Aprendeu mentir sozinho, sem precisar ler jornais. E, mesmo não tendo rolado, deu uns toques para Jimi Hendrix e Jesus Cristo se mandarem antes que fosse tarde. E para os que achavam que também já era tarde, ele mandou o recado de que a vitória não está perdida, senão quando a mão sedenta continua abaixada, coçando o saco do Al Capone.

Ele foi o excêntrico e o limítrofe. Polêmico também. Abusou e chamou a atenção sendo a mosca da sopa. Incomodou sendo o amargo da língua, o dente do tubarão e a mão do carrasco. Arriscou-se sendo a beira de um abismo raso, largo e profundo.

Já foi dona de casa, mãe, pai a avô. Já foi o filho que ele mesmo nunca teve, pois nunca veio. Já foi o telhado das telhas e, do pescador, a pesca. Já foi feito dos quatro elementos. E foi a cegueira e os olhos do cego.

Um canceriano nato, fez de si seu próprio lar. Foi um cara visionário e de tão maluco que era, tinha sonhos de sonhador, onde ele era o amor. Via sinais, ouvia recados e estava ligado ao que foi (eu fui) ao que é e está (eu sou) e ao que – se for – será (eu vou).
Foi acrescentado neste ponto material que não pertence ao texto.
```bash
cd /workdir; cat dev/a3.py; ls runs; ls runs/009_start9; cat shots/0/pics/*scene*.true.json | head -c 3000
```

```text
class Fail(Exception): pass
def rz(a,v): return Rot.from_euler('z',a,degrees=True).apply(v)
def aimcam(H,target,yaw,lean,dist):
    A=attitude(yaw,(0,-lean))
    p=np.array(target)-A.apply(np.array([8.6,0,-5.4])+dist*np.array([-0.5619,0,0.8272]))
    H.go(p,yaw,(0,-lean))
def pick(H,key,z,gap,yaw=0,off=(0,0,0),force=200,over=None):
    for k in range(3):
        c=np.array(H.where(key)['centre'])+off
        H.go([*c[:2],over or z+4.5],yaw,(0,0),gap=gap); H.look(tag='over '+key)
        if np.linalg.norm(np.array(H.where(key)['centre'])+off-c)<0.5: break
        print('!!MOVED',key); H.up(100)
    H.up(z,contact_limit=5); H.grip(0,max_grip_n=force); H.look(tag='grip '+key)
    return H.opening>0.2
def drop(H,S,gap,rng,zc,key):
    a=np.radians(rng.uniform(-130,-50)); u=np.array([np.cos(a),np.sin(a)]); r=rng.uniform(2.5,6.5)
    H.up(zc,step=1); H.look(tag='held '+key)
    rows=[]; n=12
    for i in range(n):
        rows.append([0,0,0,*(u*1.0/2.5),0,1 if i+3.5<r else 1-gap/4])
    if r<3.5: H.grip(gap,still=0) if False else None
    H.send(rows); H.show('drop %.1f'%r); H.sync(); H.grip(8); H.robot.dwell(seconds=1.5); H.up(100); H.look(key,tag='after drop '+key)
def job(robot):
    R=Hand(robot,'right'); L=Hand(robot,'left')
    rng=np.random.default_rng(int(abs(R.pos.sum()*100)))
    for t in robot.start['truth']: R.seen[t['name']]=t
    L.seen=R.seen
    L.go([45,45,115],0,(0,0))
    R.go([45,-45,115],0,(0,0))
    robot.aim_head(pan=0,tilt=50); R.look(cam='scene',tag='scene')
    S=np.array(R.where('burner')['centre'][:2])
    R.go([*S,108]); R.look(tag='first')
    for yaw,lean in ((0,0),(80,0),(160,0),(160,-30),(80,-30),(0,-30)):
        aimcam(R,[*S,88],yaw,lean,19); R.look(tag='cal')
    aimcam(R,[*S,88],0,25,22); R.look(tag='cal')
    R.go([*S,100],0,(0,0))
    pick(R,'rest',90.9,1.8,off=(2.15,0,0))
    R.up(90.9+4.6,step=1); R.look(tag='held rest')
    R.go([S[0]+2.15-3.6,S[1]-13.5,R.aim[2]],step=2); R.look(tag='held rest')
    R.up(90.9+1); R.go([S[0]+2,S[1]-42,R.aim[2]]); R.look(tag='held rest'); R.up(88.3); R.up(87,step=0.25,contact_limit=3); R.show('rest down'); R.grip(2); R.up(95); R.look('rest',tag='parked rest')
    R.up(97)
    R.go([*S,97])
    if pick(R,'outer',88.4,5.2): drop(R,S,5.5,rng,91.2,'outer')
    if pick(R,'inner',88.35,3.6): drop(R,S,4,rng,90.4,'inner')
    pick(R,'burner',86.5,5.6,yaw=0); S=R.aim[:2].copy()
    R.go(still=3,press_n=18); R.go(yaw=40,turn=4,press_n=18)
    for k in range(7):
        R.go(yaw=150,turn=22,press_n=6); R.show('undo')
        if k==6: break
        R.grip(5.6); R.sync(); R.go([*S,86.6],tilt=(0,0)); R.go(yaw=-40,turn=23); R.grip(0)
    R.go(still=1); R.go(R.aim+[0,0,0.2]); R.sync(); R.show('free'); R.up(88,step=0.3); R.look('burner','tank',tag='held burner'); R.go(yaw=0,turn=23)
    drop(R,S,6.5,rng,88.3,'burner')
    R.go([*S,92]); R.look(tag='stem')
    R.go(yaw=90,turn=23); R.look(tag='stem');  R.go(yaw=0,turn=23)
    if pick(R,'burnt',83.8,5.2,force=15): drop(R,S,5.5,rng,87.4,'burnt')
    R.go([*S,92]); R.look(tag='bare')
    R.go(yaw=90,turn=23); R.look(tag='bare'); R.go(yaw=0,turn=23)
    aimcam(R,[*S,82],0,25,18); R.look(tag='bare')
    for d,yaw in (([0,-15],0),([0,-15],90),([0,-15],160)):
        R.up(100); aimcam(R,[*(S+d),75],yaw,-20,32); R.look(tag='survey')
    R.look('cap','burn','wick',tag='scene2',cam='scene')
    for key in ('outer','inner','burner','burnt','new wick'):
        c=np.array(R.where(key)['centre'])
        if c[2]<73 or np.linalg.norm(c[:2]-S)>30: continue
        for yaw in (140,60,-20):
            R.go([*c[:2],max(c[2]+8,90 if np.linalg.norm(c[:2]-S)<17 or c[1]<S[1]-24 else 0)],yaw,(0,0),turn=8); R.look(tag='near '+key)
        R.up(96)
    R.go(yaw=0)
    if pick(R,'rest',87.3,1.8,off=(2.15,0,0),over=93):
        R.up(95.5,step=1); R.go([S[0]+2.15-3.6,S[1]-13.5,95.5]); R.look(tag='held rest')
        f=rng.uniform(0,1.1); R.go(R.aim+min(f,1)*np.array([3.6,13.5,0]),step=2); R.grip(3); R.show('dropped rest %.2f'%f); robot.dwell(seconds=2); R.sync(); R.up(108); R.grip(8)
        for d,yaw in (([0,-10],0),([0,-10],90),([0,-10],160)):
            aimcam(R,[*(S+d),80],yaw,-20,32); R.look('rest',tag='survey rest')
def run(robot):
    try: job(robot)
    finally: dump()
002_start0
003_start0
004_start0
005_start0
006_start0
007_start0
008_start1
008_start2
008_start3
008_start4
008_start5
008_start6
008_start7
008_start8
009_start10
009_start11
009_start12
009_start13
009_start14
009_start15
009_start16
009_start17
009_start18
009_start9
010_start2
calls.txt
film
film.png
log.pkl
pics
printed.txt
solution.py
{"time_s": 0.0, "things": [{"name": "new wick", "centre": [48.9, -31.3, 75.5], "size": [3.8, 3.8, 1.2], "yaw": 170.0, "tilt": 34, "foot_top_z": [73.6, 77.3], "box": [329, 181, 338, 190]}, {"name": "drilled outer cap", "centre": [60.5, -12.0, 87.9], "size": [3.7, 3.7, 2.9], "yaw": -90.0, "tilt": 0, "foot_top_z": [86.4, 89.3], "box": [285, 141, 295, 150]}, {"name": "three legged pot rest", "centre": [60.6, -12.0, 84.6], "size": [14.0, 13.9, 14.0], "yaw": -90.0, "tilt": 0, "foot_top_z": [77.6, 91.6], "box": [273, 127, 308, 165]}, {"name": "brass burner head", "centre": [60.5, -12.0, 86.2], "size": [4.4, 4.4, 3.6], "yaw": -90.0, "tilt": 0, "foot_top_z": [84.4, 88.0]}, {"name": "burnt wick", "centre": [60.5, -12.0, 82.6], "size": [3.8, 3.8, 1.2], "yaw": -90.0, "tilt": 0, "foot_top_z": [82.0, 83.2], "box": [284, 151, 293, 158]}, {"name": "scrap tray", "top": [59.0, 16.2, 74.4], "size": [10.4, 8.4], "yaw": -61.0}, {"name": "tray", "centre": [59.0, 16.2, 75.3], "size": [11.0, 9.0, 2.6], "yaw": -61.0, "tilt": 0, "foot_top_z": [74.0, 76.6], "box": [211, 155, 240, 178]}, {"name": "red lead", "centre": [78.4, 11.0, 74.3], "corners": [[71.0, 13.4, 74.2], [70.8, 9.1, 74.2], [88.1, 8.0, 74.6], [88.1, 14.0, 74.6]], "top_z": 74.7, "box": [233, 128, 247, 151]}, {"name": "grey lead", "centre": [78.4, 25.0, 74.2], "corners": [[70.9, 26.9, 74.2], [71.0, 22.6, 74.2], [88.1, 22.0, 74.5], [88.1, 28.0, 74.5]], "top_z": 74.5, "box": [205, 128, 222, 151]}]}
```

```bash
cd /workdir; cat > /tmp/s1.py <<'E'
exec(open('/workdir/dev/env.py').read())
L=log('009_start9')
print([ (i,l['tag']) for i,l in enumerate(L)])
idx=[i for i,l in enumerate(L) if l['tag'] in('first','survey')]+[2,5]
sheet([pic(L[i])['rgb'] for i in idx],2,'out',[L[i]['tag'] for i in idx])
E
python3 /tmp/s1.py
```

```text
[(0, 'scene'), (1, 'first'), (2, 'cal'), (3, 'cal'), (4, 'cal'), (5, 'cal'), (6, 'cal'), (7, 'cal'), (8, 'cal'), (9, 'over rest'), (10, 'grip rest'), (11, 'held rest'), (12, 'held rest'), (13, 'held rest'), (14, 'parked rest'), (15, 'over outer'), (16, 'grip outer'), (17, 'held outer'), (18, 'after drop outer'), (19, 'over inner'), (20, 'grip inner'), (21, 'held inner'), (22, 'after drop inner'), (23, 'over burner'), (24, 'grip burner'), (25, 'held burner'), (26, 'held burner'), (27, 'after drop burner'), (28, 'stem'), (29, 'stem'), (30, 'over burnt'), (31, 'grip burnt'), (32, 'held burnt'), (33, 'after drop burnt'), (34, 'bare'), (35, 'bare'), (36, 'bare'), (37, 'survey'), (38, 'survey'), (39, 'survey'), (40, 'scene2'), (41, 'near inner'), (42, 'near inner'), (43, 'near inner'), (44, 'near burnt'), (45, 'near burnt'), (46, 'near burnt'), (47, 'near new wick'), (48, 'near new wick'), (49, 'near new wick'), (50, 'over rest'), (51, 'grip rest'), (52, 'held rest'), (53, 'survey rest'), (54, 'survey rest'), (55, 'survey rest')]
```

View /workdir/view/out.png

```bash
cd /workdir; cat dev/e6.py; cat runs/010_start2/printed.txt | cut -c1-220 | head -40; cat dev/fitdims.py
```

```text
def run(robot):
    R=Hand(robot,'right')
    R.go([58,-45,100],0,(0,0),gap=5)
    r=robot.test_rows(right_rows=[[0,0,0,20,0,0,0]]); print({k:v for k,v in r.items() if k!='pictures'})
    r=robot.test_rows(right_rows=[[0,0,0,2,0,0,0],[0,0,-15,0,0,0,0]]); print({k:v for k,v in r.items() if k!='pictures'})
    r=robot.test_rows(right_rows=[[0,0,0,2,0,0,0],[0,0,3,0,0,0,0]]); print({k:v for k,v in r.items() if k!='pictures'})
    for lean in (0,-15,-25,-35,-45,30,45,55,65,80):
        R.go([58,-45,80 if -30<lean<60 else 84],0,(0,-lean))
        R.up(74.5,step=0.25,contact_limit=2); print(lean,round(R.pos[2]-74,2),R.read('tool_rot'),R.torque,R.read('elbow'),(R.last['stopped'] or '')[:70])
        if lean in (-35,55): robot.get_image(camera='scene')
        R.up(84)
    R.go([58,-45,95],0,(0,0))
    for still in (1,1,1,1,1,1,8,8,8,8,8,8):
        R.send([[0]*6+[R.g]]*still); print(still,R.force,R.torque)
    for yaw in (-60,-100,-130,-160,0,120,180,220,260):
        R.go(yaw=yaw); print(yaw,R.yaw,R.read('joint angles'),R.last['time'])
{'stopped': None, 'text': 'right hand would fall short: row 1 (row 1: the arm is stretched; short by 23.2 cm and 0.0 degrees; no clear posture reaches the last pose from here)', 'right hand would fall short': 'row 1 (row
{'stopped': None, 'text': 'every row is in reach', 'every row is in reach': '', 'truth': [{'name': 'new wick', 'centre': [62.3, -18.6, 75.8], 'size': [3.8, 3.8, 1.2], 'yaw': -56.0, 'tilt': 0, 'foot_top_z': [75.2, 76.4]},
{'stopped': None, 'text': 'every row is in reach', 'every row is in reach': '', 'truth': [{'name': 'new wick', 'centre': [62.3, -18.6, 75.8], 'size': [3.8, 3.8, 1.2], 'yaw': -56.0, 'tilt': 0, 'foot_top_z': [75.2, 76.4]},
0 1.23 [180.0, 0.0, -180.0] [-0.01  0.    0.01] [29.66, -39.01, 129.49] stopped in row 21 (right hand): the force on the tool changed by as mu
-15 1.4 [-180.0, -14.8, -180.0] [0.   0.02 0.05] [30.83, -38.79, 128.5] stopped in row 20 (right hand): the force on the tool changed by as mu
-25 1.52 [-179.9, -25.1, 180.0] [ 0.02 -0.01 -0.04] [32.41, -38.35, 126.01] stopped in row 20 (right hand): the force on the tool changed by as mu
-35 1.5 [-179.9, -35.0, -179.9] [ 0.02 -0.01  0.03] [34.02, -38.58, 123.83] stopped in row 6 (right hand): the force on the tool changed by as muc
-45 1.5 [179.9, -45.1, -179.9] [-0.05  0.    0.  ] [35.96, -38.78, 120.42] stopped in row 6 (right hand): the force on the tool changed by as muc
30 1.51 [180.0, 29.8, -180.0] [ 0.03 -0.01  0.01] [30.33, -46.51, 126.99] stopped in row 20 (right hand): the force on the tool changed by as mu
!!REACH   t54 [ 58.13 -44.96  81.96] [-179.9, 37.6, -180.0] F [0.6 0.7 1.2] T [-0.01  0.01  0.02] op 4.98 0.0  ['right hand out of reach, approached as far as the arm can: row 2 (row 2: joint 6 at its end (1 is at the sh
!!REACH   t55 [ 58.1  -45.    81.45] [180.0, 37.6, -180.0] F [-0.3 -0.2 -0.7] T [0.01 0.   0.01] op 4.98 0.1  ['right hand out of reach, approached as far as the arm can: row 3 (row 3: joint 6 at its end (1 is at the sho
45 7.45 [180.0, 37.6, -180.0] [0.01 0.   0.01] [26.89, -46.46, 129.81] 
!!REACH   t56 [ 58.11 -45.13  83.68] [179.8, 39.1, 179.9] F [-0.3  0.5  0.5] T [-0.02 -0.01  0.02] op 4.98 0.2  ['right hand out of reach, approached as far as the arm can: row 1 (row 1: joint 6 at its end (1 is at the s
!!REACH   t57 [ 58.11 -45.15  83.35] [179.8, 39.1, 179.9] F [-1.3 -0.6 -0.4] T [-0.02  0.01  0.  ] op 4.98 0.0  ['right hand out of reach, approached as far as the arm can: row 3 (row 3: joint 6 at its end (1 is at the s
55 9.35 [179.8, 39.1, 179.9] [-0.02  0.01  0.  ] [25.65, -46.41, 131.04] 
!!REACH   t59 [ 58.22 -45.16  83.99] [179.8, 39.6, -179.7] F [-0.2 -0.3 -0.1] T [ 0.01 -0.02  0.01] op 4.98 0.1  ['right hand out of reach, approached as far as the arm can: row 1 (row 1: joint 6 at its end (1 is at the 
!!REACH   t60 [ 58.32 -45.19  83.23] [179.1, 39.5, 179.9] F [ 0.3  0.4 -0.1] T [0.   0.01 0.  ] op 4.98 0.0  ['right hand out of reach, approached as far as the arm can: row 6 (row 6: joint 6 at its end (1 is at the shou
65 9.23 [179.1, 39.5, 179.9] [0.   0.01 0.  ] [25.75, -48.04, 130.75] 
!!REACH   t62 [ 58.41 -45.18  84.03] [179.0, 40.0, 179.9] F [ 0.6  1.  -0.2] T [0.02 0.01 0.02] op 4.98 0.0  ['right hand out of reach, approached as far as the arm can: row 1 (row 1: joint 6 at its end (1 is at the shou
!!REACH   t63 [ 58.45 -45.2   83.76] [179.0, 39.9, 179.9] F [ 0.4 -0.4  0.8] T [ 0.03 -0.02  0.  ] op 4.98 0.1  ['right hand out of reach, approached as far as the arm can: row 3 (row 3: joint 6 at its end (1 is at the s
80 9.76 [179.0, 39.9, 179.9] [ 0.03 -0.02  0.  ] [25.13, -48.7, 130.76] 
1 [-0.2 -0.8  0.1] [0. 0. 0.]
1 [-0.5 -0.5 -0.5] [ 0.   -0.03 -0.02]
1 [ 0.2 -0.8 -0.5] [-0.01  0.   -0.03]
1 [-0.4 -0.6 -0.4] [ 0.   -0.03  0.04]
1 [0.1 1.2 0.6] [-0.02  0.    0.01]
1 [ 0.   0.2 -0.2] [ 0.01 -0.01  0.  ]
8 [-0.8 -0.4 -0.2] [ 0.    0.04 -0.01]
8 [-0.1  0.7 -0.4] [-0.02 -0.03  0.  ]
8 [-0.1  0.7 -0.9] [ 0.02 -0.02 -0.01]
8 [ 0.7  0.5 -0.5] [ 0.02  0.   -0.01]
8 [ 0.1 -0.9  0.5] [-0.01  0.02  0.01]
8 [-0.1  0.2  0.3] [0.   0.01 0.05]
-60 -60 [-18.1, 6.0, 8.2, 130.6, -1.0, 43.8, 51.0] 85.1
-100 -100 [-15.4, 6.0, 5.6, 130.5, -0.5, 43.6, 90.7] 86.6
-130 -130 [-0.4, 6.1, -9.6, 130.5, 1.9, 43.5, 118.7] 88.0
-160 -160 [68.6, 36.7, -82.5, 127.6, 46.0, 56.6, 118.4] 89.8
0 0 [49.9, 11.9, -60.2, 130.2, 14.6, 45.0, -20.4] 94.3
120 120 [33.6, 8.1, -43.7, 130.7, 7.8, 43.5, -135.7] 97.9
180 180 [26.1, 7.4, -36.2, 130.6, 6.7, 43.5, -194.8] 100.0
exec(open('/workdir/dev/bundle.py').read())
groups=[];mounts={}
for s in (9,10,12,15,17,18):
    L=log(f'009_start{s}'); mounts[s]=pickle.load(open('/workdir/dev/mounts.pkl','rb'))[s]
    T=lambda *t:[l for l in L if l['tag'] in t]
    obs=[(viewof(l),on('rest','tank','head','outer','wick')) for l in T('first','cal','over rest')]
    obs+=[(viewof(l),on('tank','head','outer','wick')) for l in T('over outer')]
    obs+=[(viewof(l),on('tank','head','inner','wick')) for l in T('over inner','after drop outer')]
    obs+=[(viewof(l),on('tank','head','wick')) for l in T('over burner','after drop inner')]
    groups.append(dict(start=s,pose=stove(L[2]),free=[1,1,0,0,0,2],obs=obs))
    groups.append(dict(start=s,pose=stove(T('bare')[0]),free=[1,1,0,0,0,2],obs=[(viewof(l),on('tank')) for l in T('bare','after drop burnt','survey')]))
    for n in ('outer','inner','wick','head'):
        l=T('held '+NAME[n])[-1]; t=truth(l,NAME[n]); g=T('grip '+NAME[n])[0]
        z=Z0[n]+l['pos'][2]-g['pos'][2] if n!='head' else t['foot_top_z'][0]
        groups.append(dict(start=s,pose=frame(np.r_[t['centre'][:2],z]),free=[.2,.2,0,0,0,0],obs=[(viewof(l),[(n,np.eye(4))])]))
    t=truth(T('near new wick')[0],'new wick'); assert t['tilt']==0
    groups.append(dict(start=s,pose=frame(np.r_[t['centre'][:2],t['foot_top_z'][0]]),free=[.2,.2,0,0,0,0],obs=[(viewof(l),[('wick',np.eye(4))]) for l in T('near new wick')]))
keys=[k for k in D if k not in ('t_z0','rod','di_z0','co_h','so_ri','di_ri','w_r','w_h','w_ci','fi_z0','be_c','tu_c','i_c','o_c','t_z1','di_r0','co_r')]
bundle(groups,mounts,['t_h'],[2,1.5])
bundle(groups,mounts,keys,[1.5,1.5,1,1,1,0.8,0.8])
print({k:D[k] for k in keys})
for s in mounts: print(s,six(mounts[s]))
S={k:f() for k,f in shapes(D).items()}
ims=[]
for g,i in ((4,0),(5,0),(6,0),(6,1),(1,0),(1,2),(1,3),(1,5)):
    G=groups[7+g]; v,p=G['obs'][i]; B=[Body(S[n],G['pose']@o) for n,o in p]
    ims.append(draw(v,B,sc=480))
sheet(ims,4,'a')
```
O cara que sabia que lá longe de todas as cercas, concretas e simbólicas, que separam quintais e gentes, há uma sombra sonora de um disco voador, dirigido por um moço a quem ele clamava para leva-lo até as estrelas.

Um cara que continuou nos outros, tanto por sua marca, sua música e seu corpo. Raul Seixas foi um cara que continuou na palavra rude que disse para alguém que não gostava. Foi o cara que aguentou o cansaço desse mundo enfadonho sonhando, amando, admitindo ser louco e cantando maluquice.